Le Professeur Jean-Emmanuel Pondi, dans la conclusion du livre, a pris soin de noter que le débat en Afrique sur la guerre en Irak se poursuit au regard de l’actualité violente qui est le quotidien des Irakiens mais aussi des soldats de la coalition et des membres des organisations humanitaires. Accidents, attentats, prises d’otages ponctués par des bombardements alimentent la presse internationale. Les 22 et 23 novembre 2004 s’est tenue en Egypte à Charm El Cheikh une conférence sur l’Irak, notamment sur Ia démocratisation et sur la reconstruction du pays. Et le Professeur Zang d’emprunter la trompette à d’autres analystes et de se poser une question pertinente : « Est-il utile de détruire d’abord pour reconstruire ? ».
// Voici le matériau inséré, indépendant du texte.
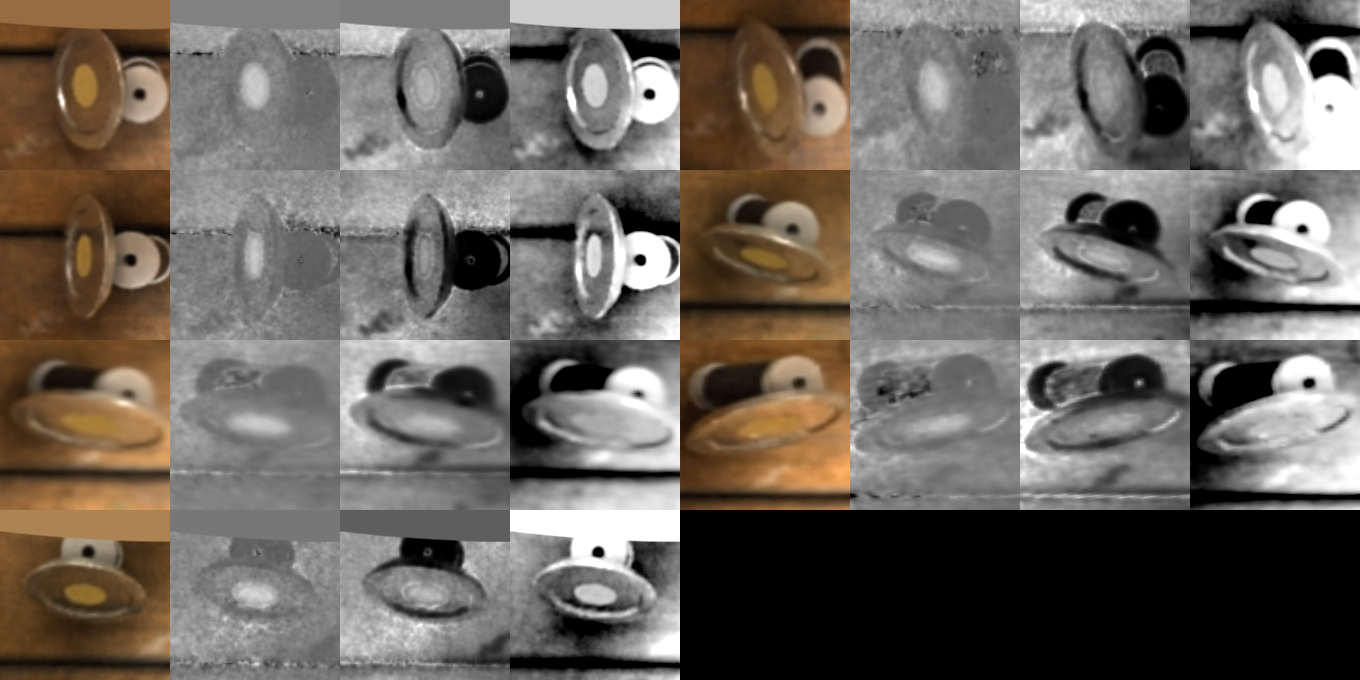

Pour le Professeur Pondi, les tragédies vécues par les Africains dans l’histoire leur donnent « un droit incontestable pour stigmatiser la violence, les préjugés raciaux, la domination structurelle et militaire l’instauration de la loi du plus fort ». La vision des experts africains est en harmonie avec l’ensemble des initiatives diplomatiques qui prônent la résolution des conflits et la gestion pacifique de l’antagonisme des intérêts des membres du village planétaire. « Sa pauvreté, son histoire et son expérience interdisent, l’Afrique d’emprunter les chemins de l’aventure, et au bout du compte, du suicide collectif qui menace de plus en plus la société industrielle d’aujourd’hui ». C’est pourquoi le livre se veut « une interpellation à un pays phare ou comme on le dit en Afrique, à un pays frère, qui a marqué d’une empreinte indélébile la marche du monde vers le progrès scientifique et technologique ».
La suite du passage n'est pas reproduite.